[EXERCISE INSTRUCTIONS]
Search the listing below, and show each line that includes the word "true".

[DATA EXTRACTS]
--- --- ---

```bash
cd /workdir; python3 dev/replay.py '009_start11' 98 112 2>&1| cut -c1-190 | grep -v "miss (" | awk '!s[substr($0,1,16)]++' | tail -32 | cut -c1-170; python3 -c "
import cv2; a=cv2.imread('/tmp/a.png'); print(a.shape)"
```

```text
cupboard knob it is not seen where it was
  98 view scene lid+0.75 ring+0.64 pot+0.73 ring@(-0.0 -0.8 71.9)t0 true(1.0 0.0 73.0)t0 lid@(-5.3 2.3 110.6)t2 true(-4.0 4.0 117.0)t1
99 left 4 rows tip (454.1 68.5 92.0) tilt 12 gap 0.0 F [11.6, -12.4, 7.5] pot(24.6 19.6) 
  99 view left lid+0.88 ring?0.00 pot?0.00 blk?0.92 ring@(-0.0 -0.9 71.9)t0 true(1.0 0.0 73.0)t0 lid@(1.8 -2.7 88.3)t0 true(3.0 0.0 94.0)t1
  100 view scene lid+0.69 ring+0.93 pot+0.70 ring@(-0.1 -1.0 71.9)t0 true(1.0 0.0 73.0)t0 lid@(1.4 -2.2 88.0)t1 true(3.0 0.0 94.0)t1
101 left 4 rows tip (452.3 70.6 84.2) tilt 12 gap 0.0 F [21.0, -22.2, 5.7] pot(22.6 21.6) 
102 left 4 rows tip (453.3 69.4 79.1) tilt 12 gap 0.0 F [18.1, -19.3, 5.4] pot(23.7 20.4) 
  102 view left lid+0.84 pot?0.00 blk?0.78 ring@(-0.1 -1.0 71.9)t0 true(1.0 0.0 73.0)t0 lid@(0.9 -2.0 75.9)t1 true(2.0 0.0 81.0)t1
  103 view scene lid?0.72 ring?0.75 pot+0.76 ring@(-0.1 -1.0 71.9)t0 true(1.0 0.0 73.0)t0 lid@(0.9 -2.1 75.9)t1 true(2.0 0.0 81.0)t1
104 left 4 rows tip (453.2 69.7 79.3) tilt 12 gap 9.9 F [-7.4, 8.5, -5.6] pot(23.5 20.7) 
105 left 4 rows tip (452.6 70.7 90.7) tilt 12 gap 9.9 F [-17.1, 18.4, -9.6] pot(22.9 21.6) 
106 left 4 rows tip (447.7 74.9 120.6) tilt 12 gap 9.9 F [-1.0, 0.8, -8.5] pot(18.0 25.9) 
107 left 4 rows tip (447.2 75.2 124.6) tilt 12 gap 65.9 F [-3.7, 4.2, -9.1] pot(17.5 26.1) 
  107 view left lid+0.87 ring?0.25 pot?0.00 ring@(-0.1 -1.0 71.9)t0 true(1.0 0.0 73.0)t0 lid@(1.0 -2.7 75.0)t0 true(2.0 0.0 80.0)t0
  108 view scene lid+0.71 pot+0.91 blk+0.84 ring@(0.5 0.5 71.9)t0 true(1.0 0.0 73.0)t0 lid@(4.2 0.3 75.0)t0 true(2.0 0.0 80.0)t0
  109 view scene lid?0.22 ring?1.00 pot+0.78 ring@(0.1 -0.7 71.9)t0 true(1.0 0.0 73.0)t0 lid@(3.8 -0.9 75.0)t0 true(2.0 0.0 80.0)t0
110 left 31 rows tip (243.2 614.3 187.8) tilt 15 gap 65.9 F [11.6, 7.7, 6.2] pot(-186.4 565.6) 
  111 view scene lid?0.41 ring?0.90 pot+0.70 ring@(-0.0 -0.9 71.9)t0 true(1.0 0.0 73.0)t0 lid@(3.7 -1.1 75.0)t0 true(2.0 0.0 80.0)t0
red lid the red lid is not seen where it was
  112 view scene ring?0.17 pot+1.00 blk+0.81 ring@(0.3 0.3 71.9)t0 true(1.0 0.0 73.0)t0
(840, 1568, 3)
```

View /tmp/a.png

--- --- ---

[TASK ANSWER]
  98 view scene lid+0.75 ring+0.64 pot+0.73 ring@(-0.0 -0.8 71.9)t0 true(1.0 0.0 73.0)t0 lid@(-5.3 2.3 110.6)t2 true(-4.0 4.0 117.0)t1
  99 view left lid+0.88 ring?0.00 pot?0.00 blk?0.92 ring@(-0.0 -0.9 71.9)t0 true(1.0 0.0 73.0)t0 lid@(1.8 -2.7 88.3)t0 true(3.0 0.0 94.0)t1
  100 view scene lid+0.69 ring+0.93 pot+0.70 ring@(-0.1 -1.0 71.9)t0 true(1.0 0.0 73.0)t0 lid@(1.4 -2.2 88.0)t1 true(3.0 0.0 94.0)t1
  102 view left lid+0.84 pot?0.00 blk?0.78 ring@(-0.1 -1.0 71.9)t0 true(1.0 0.0 73.0)t0 lid@(0.9 -2.0 75.9)t1 true(2.0 0.0 81.0)t1
  103 view scene lid?0.72 ring?0.75 pot+0.76 ring@(-0.1 -1.0 71.9)t0 true(1.0 0.0 73.0)t0 lid@(0.9 -2.1 75.9)t1 true(2.0 0.0 81.0)t1
  107 view left lid+0.87 ring?0.25 pot?0.00 ring@(-0.1 -1.0 71.9)t0 true(1.0 0.0 73.0)t0 lid@(1.0 -2.7 75.0)t0 true(2.0 0.0 80.0)t0
  108 view scene lid+0.71 pot+0.91 blk+0.84 ring@(0.5 0.5 71.9)t0 true(1.0 0.0 73.0)t0 lid@(4.2 0.3 75.0)t0 true(2.0 0.0 80.0)t0
  109 view scene lid?0.22 ring?1.00 pot+0.78 ring@(0.1 -0.7 71.9)t0 true(1.0 0.0 73.0)t0 lid@(3.8 -0.9 75.0)t0 true(2.0 0.0 80.0)t0
  111 view scene lid?0.41 ring?0.90 pot+0.70 ring@(-0.0 -0.9 71.9)t0 true(1.0 0.0 73.0)t0 lid@(3.7 -1.1 75.0)t0 true(2.0 0.0 80.0)t0
  112 view scene ring?0.17 pot+1.00 blk+0.81 ring@(0.3 0.3 71.9)t0 true(1.0 0.0 73.0)t0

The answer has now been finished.